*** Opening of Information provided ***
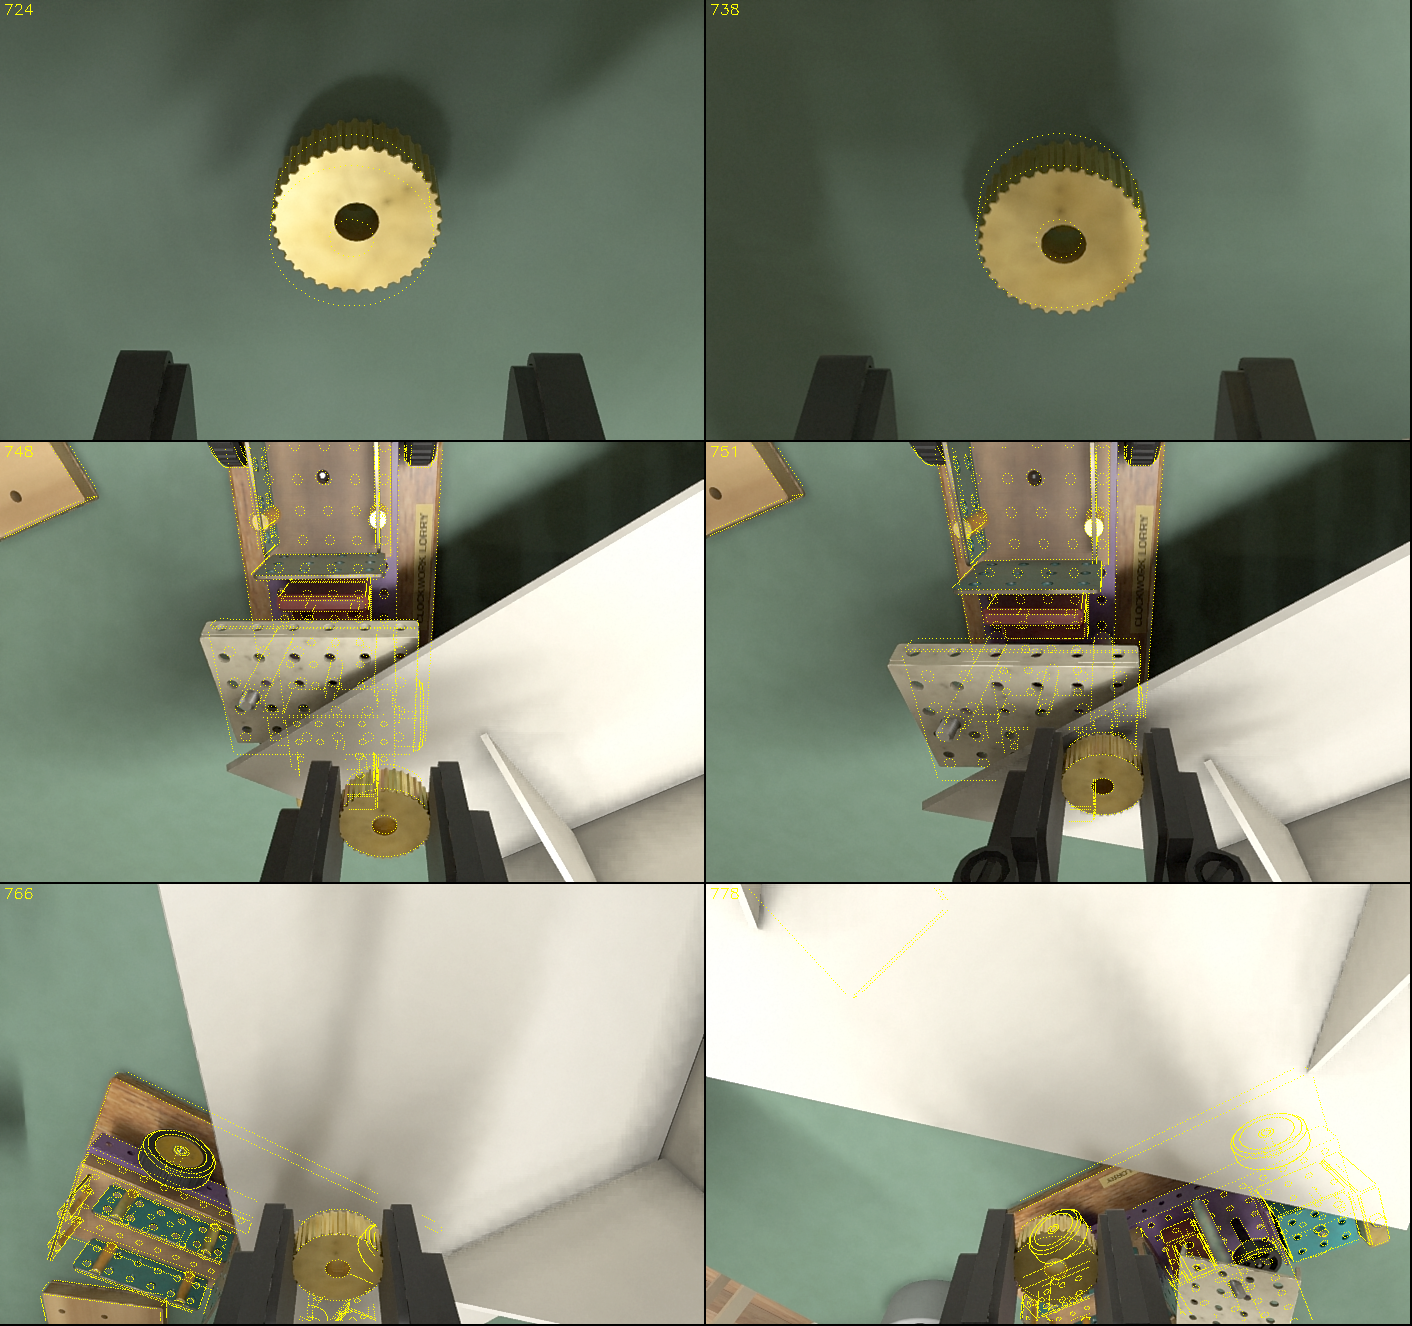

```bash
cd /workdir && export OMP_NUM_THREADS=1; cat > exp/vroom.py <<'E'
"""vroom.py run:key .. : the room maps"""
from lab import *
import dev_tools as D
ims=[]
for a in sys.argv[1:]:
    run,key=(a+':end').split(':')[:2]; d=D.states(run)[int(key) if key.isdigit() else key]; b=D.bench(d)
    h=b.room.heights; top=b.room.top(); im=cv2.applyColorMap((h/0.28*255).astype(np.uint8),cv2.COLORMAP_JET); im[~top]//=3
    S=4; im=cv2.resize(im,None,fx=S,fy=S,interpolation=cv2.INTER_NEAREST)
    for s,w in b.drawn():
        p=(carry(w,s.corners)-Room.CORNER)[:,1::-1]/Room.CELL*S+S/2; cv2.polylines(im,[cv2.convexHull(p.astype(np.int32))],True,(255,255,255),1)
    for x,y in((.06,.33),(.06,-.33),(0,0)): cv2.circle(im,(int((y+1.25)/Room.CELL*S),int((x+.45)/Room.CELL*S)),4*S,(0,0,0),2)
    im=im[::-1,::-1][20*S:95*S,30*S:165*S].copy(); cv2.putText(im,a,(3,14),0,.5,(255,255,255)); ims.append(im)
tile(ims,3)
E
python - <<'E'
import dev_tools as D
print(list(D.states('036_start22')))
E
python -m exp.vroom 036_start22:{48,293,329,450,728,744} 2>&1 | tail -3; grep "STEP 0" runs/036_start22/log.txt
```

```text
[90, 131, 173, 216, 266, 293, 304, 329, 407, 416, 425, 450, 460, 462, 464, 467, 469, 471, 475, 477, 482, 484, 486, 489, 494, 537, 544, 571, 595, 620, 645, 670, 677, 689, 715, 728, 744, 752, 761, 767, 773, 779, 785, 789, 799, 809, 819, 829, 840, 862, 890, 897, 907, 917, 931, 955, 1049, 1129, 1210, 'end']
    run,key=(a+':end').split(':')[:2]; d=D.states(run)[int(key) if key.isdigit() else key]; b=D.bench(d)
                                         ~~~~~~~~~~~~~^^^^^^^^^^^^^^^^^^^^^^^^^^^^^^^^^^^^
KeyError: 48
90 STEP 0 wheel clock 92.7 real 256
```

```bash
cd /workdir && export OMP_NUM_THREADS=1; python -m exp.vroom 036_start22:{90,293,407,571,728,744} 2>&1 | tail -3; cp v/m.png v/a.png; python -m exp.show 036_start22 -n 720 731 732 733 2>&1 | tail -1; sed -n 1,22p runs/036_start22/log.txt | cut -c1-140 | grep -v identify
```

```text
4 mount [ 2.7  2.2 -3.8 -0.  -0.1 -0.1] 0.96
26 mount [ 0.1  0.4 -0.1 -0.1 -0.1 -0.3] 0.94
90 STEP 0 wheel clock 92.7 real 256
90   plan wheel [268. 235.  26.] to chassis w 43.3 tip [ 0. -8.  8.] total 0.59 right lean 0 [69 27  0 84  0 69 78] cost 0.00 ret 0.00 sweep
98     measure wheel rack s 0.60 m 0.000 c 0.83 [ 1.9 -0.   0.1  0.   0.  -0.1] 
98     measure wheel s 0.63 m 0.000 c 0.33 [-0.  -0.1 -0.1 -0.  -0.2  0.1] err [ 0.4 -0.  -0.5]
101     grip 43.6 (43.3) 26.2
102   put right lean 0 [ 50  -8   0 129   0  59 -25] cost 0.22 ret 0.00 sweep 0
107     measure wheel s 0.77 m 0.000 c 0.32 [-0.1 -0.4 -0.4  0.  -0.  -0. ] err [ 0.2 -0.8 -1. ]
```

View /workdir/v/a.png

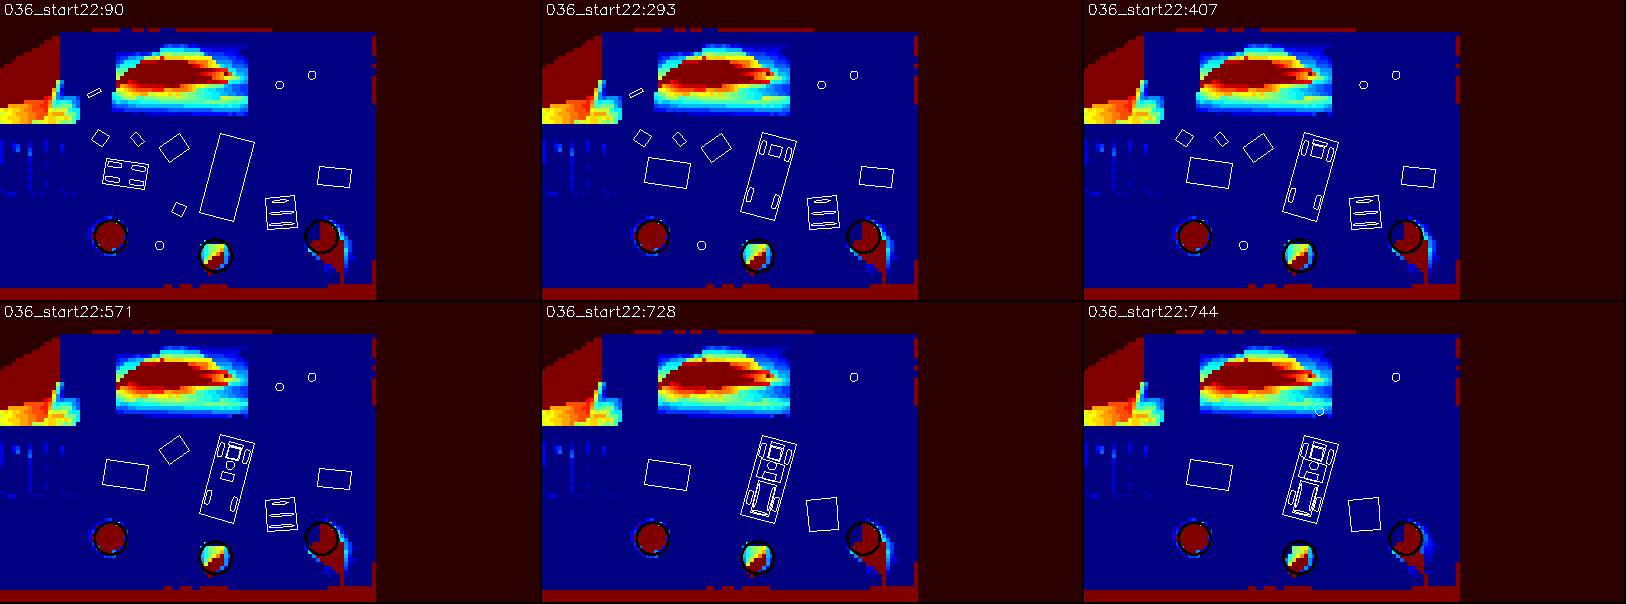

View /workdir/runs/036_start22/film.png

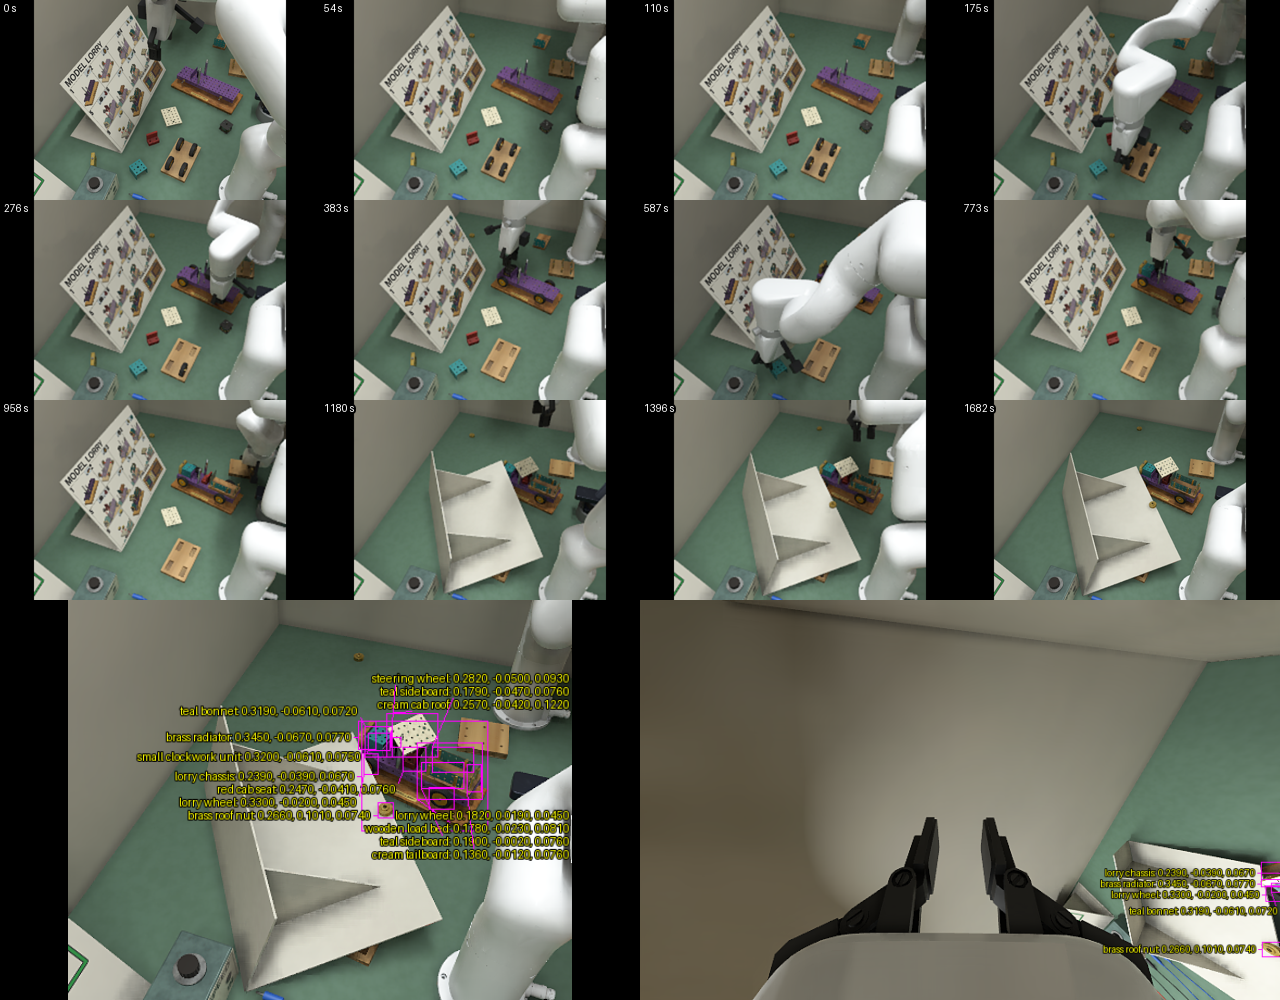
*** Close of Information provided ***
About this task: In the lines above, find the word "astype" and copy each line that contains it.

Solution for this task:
    h=b.room.heights; top=b.room.top(); im=cv2.applyColorMap((h/0.28*255).astype(np.uint8),cv2.COLORMAP_JET); im[~top]//=3
        p=(carry(w,s.corners)-Room.CORNER)[:,1::-1]/Room.CELL*S+S/2; cv2.polylines(im,[cv2.convexHull(p.astype(np.int32))],True,(255,255,255),1)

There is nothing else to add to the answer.